Krok do przodu, dwa kroki do tyłu
Po kolei. Wydawałoby się, że wnoszenie do sądu pism drogą elektroniczną będzie krokiem do przodu, skoro jest zgodne z duchem czasów cyfryzacji i przejawem nowoczesności. Zastrzegam od razu, że nie jestem przeciwnikiem e-technologii, przeciwnie, chętnie kupuję przez internet i korzystam z bankowości elektronicznej. Rzecz polega na tym, że rolą komunikacji elektronicznej jest – ogólnie rzecz ujmując – ułatwianie ludziom życia, zwiększanie wydajności pracy, oszczędzanie czasu i pieniędzy. I tak właśnie jest np. w bankowości elektronicznej – przelew internetowy nie kosztuje klienta nic albo kosztuje dużo mniej niż tradycyjny, by go zlecić, nie trzeba stać w kolejce w banku lub na poczcie, a nawet wychodzić z domu; bank z kolei oszczędza na wielkości oddziałów, liczbie zatrudnianych pracowników, nie musi też drukować i archiwizować dokumentów, gdyż proces przelewu następuje automatycznie i jest tylko zapisywany na serwerach. Jednym słowem, wszyscy zyskują i są zadowoleni.
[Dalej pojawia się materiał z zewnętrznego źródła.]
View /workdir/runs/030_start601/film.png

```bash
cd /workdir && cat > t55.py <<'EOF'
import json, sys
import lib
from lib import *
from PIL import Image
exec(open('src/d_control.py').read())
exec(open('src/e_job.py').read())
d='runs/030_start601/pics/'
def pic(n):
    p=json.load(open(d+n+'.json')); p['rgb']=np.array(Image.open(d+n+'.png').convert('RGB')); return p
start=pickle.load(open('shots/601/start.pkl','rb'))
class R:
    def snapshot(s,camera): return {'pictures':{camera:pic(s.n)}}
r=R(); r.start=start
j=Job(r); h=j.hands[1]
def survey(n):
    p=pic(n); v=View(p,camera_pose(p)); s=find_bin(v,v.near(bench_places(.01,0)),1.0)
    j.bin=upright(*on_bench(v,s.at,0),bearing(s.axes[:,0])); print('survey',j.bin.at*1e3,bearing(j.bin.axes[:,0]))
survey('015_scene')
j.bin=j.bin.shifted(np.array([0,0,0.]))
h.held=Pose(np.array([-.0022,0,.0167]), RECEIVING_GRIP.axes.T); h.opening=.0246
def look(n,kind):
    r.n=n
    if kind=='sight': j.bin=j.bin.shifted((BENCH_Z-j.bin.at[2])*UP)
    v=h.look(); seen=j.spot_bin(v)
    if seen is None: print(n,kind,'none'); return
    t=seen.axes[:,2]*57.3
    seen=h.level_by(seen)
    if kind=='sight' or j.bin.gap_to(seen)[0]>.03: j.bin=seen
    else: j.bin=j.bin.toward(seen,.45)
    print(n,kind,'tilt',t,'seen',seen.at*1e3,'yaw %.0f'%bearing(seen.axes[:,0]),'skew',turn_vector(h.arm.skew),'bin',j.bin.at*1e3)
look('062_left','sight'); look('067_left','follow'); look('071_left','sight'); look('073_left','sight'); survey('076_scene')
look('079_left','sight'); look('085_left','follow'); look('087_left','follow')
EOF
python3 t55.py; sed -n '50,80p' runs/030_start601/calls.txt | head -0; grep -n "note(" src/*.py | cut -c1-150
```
Czy tak samo będzie, gdy dopuszczone zostanie wnoszenie do sądu we wszystkich kategoriach spraw cywilnych pism procesowych drogą elektroniczną? Zdecydowanie nie. Proces cywilny na razie nie traci bowiem charakteru papierowego, opartego na tradycyjnych aktach, a korzystanie z formy elektronicznej nie będzie obowiązkowe dla wszystkich jego uczestników, to zaś rodzi określone konsekwencje.